Critics (whom Vanga dismisses as “parasites”) could point out that there was briefly a period in the early 2000s when popular Hindi cinema woke up to the 21st century and flirted with the idea of vulnerable men and complex women as leads. Popular Telugu cinema is yet to see such a phase. While Hollywood films have been winning over multiplex audiences, the Hindi film industry’s reaction has been to woo a different demographic and Telugu cinema has helped to that end.

Ever since 2011, when Ready (another remake of a Telugu film) became a blockbuster and reintroduced the over-the-top male as hero, Bollywood seems to take one step forward and then two steps back as far as gender dynamics is concerned. To argue these films don’t impact how masculinity is constructed in our societies is naive. We can only say that it’s too early to tell for sure.

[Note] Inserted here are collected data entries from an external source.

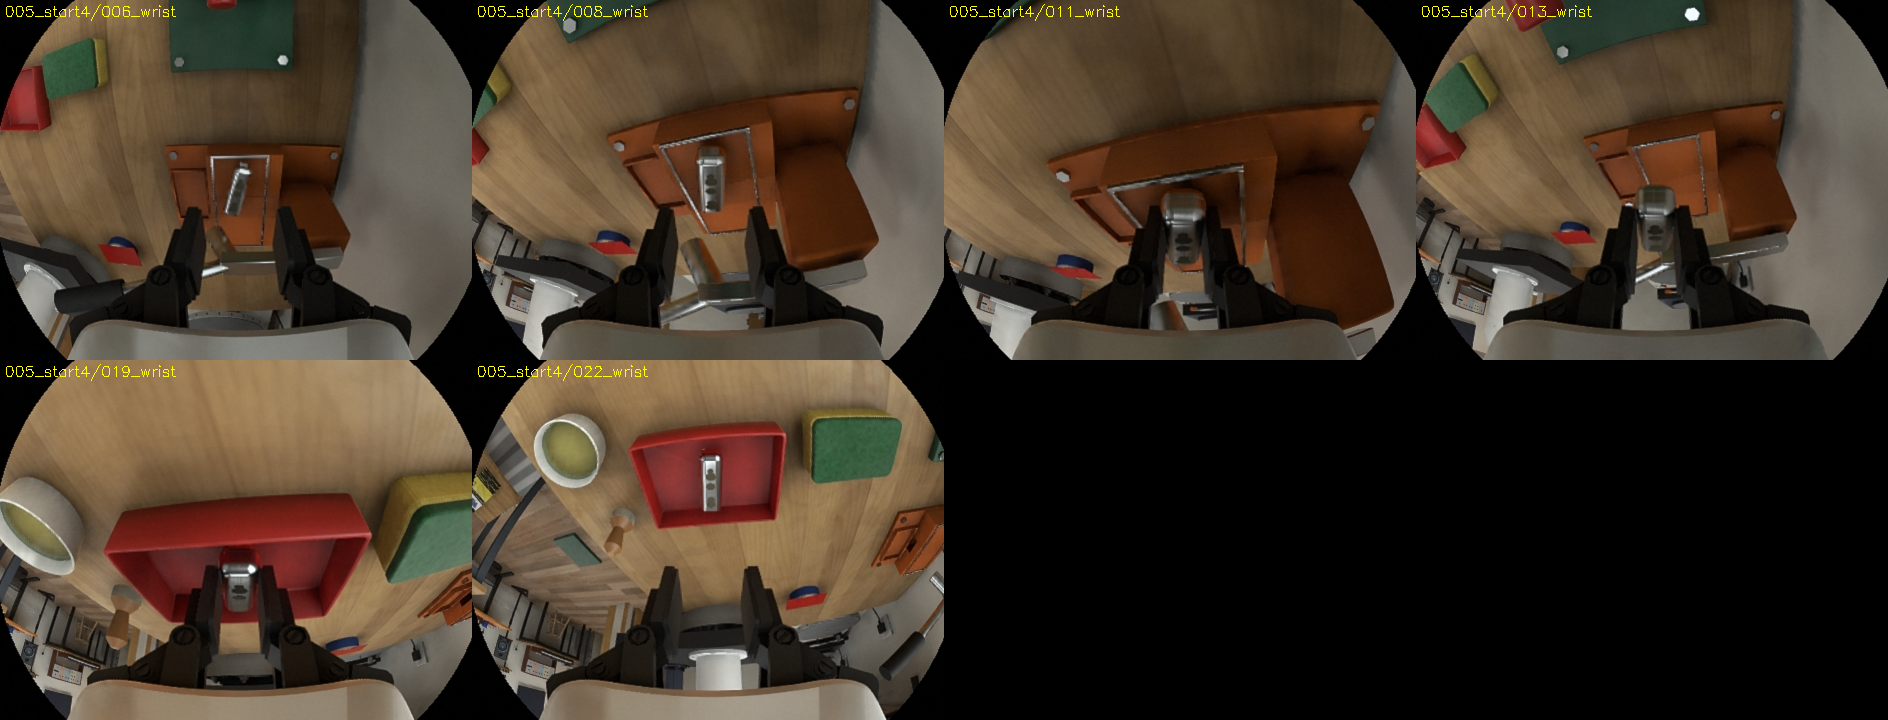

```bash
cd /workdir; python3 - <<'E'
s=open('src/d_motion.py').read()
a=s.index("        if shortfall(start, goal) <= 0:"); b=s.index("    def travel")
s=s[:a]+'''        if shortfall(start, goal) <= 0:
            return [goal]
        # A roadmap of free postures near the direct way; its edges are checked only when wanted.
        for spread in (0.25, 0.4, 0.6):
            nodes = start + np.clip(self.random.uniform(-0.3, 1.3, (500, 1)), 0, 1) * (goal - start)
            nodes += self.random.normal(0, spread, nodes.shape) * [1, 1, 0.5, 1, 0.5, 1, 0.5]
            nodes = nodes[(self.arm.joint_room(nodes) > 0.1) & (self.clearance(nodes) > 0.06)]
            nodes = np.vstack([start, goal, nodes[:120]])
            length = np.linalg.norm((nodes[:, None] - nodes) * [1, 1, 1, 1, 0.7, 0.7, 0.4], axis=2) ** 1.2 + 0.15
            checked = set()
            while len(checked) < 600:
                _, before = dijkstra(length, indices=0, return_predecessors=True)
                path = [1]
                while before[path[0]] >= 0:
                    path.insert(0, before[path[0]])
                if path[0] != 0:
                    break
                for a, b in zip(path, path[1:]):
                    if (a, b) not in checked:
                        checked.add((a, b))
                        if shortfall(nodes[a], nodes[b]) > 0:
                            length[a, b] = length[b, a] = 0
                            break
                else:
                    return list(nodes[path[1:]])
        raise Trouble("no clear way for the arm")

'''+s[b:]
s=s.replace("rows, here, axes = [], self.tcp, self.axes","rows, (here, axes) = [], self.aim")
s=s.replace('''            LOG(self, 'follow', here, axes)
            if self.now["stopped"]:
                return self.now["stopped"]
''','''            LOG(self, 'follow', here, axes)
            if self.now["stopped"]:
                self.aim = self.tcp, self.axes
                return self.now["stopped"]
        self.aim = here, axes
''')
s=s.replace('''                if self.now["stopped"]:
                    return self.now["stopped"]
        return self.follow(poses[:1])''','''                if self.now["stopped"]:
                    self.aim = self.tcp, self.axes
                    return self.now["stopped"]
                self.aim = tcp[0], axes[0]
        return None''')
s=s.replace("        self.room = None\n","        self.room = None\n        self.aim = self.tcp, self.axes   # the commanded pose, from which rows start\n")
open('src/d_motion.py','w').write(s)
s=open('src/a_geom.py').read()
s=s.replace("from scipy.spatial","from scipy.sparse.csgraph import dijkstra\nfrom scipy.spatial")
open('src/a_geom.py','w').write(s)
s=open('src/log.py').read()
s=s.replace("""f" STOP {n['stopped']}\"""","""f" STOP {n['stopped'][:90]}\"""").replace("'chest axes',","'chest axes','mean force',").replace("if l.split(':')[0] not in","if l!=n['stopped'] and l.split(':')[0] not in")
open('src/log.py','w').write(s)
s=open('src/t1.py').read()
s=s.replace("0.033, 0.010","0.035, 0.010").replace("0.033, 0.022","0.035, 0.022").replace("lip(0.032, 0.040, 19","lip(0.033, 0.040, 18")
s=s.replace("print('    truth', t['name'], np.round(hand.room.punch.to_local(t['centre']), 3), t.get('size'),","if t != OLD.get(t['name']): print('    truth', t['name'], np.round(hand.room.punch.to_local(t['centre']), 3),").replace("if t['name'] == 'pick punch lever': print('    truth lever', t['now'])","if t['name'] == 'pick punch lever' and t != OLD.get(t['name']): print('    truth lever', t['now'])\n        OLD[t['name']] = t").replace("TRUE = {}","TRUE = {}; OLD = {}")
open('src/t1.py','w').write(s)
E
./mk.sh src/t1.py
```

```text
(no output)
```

On June 29, a teenaged boy threw a teenaged girl off the eighth floor of a building in Mumbai, allegedly because she had rejected him. The last words she heard were the boy saying, “Meri nahin toh kisi aur ki bhi nahi.” On July 2, two boys, 10 and 11 years old, allegedly raped a five-year-old girl in Delhi. The three were friends and used to play together. The sexual violence that is becoming a regular feature of our news is born of myriad factors. One of these is an increasingly visual culture filled with images depicting a certain kind of sexuality, violence and gender dynamic. We could argue that cases like the above are outliers, but the reports of horrifying sexual violence keep coming.

Films like Kabir Singh don’t cause these crimes, but they do inform the imagination. It might feel like a slap on the face of men who see themselves in Kabir Singh, but when such cinematic characters become ideals, there is something rotten in the state of Indian masculinity.